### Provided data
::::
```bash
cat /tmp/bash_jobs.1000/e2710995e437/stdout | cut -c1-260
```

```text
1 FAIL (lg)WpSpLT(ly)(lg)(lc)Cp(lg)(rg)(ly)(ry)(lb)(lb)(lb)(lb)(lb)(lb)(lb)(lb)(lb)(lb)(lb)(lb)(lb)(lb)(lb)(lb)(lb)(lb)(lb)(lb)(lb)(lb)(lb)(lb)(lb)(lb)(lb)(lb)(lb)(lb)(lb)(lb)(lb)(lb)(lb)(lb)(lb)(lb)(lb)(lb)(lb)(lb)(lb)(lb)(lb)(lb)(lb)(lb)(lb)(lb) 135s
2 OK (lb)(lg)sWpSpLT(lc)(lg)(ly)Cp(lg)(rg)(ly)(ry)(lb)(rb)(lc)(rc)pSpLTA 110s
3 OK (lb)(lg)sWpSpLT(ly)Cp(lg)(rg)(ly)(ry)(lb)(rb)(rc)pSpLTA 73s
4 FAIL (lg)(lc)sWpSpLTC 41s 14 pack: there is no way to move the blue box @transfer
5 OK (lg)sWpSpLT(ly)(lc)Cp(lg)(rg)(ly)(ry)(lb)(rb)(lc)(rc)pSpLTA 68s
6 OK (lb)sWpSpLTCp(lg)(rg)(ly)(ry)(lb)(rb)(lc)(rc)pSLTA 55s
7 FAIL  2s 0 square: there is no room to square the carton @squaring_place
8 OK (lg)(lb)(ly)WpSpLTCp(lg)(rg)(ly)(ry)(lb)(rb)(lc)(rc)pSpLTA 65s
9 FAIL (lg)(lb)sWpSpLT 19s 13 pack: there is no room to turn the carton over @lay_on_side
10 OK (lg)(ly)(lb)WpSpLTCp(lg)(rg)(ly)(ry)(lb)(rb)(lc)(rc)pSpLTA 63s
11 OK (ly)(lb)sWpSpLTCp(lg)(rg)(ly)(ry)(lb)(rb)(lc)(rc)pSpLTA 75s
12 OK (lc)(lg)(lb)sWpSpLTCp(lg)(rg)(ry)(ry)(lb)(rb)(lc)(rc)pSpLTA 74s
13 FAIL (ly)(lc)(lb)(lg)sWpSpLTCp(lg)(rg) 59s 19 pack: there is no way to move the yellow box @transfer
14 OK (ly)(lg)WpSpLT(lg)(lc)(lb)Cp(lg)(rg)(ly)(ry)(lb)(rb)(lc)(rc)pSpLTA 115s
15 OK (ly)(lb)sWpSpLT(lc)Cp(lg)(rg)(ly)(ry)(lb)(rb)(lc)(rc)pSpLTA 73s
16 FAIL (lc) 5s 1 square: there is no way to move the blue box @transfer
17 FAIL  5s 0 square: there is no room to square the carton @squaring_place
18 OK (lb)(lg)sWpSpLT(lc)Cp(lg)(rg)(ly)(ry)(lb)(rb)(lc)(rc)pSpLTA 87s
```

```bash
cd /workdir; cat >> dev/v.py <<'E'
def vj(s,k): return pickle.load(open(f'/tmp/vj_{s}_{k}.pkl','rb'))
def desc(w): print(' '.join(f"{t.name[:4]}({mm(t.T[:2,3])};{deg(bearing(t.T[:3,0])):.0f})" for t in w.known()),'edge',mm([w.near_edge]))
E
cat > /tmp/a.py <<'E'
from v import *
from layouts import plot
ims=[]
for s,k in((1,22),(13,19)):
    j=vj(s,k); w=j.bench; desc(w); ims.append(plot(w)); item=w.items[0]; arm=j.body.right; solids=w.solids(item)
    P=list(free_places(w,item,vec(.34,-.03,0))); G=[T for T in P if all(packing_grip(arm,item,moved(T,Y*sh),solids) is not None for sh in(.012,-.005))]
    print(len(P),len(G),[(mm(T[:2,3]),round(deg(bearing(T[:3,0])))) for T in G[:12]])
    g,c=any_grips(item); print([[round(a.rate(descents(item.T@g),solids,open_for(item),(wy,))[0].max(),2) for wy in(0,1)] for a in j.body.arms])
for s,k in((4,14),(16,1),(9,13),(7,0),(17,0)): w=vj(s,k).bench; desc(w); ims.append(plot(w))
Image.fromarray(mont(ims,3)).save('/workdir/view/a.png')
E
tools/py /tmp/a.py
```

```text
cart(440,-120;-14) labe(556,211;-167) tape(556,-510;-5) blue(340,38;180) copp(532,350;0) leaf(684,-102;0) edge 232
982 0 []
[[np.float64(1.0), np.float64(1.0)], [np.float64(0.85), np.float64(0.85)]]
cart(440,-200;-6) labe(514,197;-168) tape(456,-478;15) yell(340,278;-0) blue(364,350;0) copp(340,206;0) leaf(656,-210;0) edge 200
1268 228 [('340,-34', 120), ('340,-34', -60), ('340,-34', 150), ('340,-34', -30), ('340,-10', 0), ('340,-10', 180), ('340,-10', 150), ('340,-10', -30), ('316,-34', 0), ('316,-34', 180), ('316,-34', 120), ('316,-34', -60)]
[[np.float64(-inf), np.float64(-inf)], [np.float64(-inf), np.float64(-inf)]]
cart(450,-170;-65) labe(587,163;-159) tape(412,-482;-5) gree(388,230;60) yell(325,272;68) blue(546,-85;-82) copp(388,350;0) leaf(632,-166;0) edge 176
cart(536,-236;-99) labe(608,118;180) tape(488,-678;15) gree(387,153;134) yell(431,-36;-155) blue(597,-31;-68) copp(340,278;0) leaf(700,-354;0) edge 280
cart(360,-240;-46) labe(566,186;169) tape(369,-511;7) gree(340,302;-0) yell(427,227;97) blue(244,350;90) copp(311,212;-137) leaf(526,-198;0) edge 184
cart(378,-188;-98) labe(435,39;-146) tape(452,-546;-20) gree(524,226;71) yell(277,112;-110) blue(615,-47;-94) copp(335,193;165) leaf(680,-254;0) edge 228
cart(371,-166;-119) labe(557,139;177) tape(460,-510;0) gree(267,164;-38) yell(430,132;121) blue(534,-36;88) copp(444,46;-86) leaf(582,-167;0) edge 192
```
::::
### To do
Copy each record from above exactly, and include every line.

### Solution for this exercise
```bash
cat /tmp/bash_jobs.1000/e2710995e437/stdout | cut -c1-260
```

```text
1 FAIL (lg)WpSpLT(ly)(lg)(lc)Cp(lg)(rg)(ly)(ry)(lb)(lb)(lb)(lb)(lb)(lb)(lb)(lb)(lb)(lb)(lb)(lb)(lb)(lb)(lb)(lb)(lb)(lb)(lb)(lb)(lb)(lb)(lb)(lb)(lb)(lb)(lb)(lb)(lb)(lb)(lb)(lb)(lb)(lb)(lb)(lb)(lb)(lb)(lb)(lb)(lb)(lb)(lb)(lb)(lb)(lb)(lb)(lb)(lb)(lb) 135s
2 OK (lb)(lg)sWpSpLT(lc)(lg)(ly)Cp(lg)(rg)(ly)(ry)(lb)(rb)(lc)(rc)pSpLTA 110s
3 OK (lb)(lg)sWpSpLT(ly)Cp(lg)(rg)(ly)(ry)(lb)(rb)(rc)pSpLTA 73s
4 FAIL (lg)(lc)sWpSpLTC 41s 14 pack: there is no way to move the blue box @transfer
5 OK (lg)sWpSpLT(ly)(lc)Cp(lg)(rg)(ly)(ry)(lb)(rb)(lc)(rc)pSpLTA 68s
6 OK (lb)sWpSpLTCp(lg)(rg)(ly)(ry)(lb)(rb)(lc)(rc)pSLTA 55s
7 FAIL  2s 0 square: there is no room to square the carton @squaring_place
8 OK (lg)(lb)(ly)WpSpLTCp(lg)(rg)(ly)(ry)(lb)(rb)(lc)(rc)pSpLTA 65s
9 FAIL (lg)(lb)sWpSpLT 19s 13 pack: there is no room to turn the carton over @lay_on_side
10 OK (lg)(ly)(lb)WpSpLTCp(lg)(rg)(ly)(ry)(lb)(rb)(lc)(rc)pSpLTA 63s
11 OK (ly)(lb)sWpSpLTCp(lg)(rg)(ly)(ry)(lb)(rb)(lc)(rc)pSpLTA 75s
12 OK (lc)(lg)(lb)sWpSpLTCp(lg)(rg)(ry)(ry)(lb)(rb)(lc)(rc)pSpLTA 74s
13 FAIL (ly)(lc)(lb)(lg)sWpSpLTCp(lg)(rg) 59s 19 pack: there is no way to move the yellow box @transfer
14 OK (ly)(lg)WpSpLT(lg)(lc)(lb)Cp(lg)(rg)(ly)(ry)(lb)(rb)(lc)(rc)pSpLTA 115s
15 OK (ly)(lb)sWpSpLT(lc)Cp(lg)(rg)(ly)(ry)(lb)(rb)(lc)(rc)pSpLTA 73s
16 FAIL (lc) 5s 1 square: there is no way to move the blue box @transfer
17 FAIL  5s 0 square: there is no room to square the carton @squaring_place
18 OK (lb)(lg)sWpSpLT(lc)Cp(lg)(rg)(ly)(ry)(lb)(rb)(lc)(rc)pSpLTA 87s
```

```bash
cd /workdir; cat >> dev/v.py <<'E'
def vj(s,k): return pickle.load(open(f'/tmp/vj_{s}_{k}.pkl','rb'))
def desc(w): print(' '.join(f"{t.name[:4]}({mm(t.T[:2,3])};{deg(bearing(t.T[:3,0])):.0f})" for t in w.known()),'edge',mm([w.near_edge]))
E
cat > /tmp/a.py <<'E'
from v import *
from layouts import plot
ims=[]
for s,k in((1,22),(13,19)):
    j=vj(s,k); w=j.bench; desc(w); ims.append(plot(w)); item=w.items[0]; arm=j.body.right; solids=w.solids(item)
    P=list(free_places(w,item,vec(.34,-.03,0))); G=[T for T in P if all(packing_grip(arm,item,moved(T,Y*sh),solids) is not None for sh in(.012,-.005))]
    print(len(P),len(G),[(mm(T[:2,3]),round(deg(bearing(T[:3,0])))) for T in G[:12]])
    g,c=any_grips(item); print([[round(a.rate(descents(item.T@g),solids,open_for(item),(wy,))[0].max(),2) for wy in(0,1)] for a in j.body.arms])
for s,k in((4,14),(16,1),(9,13),(7,0),(17,0)): w=vj(s,k).bench; desc(w); ims.append(plot(w))
Image.fromarray(mont(ims,3)).save('/workdir/view/a.png')
E
tools/py /tmp/a.py
```

```text
cart(440,-120;-14) labe(556,211;-167) tape(556,-510;-5) blue(340,38;180) copp(532,350;0) leaf(684,-102;0) edge 232
982 0 []
[[np.float64(1.0), np.float64(1.0)], [np.float64(0.85), np.float64(0.85)]]
cart(440,-200;-6) labe(514,197;-168) tape(456,-478;15) yell(340,278;-0) blue(364,350;0) copp(340,206;0) leaf(656,-210;0) edge 200
1268 228 [('340,-34', 120), ('340,-34', -60), ('340,-34', 150), ('340,-34', -30), ('340,-10', 0), ('340,-10', 180), ('340,-10', 150), ('340,-10', -30), ('316,-34', 0), ('316,-34', 180), ('316,-34', 120), ('316,-34', -60)]
[[np.float64(-inf), np.float64(-inf)], [np.float64(-inf), np.float64(-inf)]]
cart(450,-170;-65) labe(587,163;-159) tape(412,-482;-5) gree(388,230;60) yell(325,272;68) blue(546,-85;-82) copp(388,350;0) leaf(632,-166;0) edge 176
cart(536,-236;-99) labe(608,118;180) tape(488,-678;15) gree(387,153;134) yell(431,-36;-155) blue(597,-31;-68) copp(340,278;0) leaf(700,-354;0) edge 280
cart(360,-240;-46) labe(566,186;169) tape(369,-511;7) gree(340,302;-0) yell(427,227;97) blue(244,350;90) copp(311,212;-137) leaf(526,-198;0) edge 184
cart(378,-188;-98) labe(435,39;-146) tape(452,-546;-20) gree(524,226;71) yell(277,112;-110) blue(615,-47;-94) copp(335,193;165) leaf(680,-254;0) edge 228
cart(371,-166;-119) labe(557,139;177) tape(460,-510;0) gree(267,164;-38) yell(430,132;121) blue(534,-36;88) copp(444,46;-86) leaf(582,-167;0) edge 192
```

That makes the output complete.